Sprachseelig

Die kalten Nächte haben es in sich, auch in Zürich.

„Ja, ich bin Stammgast hier, seit 2011. Ich fiel in ein Loch nach dem Tod meiner Mutter, verlor Freundin, Job und Boden unter den Füssen.“ Bobby sitzt versunken im Stuhl, halb rasiert, Stammgast am Stammtisch vom Café Yucca an der Häringstrasse im Niederdorf.
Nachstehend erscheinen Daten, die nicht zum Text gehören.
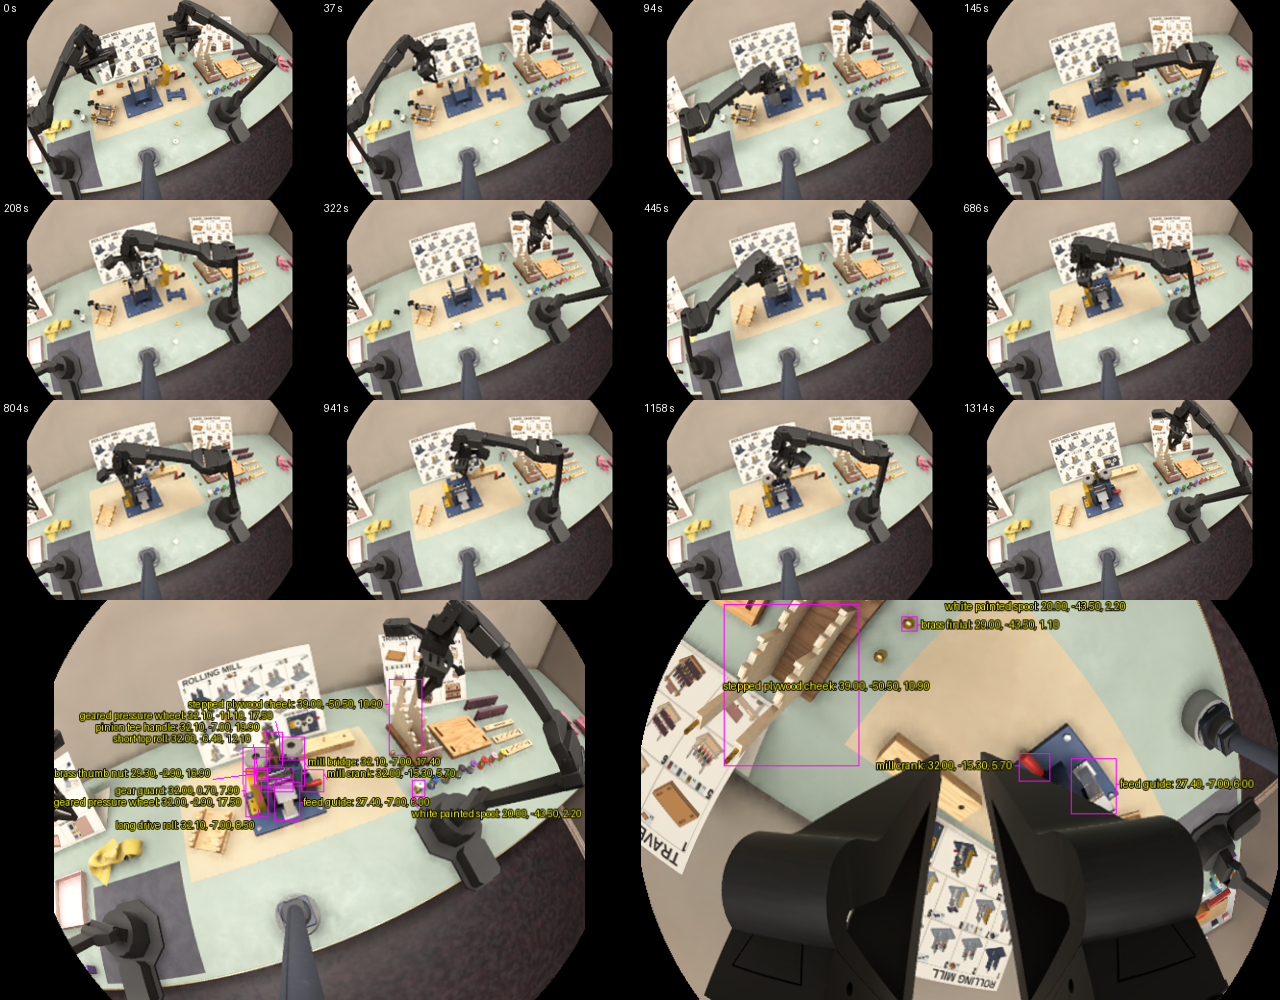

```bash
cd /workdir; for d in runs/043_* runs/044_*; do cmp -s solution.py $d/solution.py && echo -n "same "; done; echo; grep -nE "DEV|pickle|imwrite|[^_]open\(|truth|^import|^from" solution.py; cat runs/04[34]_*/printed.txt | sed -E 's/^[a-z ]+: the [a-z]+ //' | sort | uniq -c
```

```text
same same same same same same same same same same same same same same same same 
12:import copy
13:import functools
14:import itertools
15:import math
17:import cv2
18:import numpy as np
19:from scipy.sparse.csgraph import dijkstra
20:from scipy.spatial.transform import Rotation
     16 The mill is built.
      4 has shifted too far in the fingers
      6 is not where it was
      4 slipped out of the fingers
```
Die Stadtmission, ehemals ein Zweigwerk der Stiftung Evangelische Gesellschaft des Kantons Zürich, öffnete in diesen Tagen ihr Lokal auch die ganze Nacht hindurch. Sozialarbeitende von den SWS-Werken (Pfarrer Ernst Sieber) und der Stadtmission tragen miteinander diese kalten Nächte durch. Obdachlose, Arbeitssuchende aus Bulgarien und Rumänien, am Flughafen Kloten gestrandete und weggeschickte Irrende, Asylsuchende trudeln zu Hauf während der ganzen Nacht herein und hinaus. Sie sitzen, spielen am Handy, liegen am Boden in der Kapelle oder auf ihren Armen am Tisch und schnarchen den Himmel auf Erden herunter…

„Warum hast du dann damals vom Yucca gewusst?“ Bobby lächelt, lehnt sich vor und flüstert mit verschmitzten Augen: „Unter uns Männern…. Was bist du eigentlich?“ „Pfarrer am Grossmünster, der Kirche mit den beiden Türmen.“ „Oh, ich bin katholisch und von Basel. Doch ich war auch schon bei dir drin. Soll ich trotzdem… Also, unter uns Männern…. Ich stand Monate lang vor dem Yucca und schaute sie an….“ „Du meinst das Bordell?“ „Und dann merkte ich, dass hinter mir ja eine Beiz ist.“ „Die Prostituierten also zeigten dir den Weg ins Yucca?“

„Das sind ganz liebe Frauen. Und weisst du, ich sitze fast jeden Abend da. Man trifft coole Leute. Und du beginnst einfach zu erzählen. Du musst nichts konsumieren, es ist billig. Und vor allem, man ist hier sprachseelig.“ „Sprachseelig?“ „Ja, lose und ghört werde, rede und verstaa werde, das macht mich seelig – ebe sprachseelig.“

„Weisst du, dass diese Beiz von der Diakonie und indirekt von der Kirche getragen wird?“ „Nein.“ „Ist es für dich ein Unterschied, von der Kirche oder von andere Institutionen die Suppe zu bekommen?“ „Nein, sicher nicht, es gibt keine christliche Suppe, nur eine gute Suppe. Und die hier ist super.“

Ich verabschiede mich mitten in der Nacht von Bobby, dem sprachseeligen, in die Wärme aus der kalten Stadt geführt von Frauen, auf die alle zeigen. Draussen vor der Tür stehen ein paar Männer. Sie schlottern, sie reden, sie gestikulieren, sie schauen, die Frauen winken. „Geht doch rein, da gibt’s Suppe und Tee.“

Der Autor ist für diesen Beitrag verantwortlich und er entspricht nicht in jedem Fall der Meinung der Landeskirche.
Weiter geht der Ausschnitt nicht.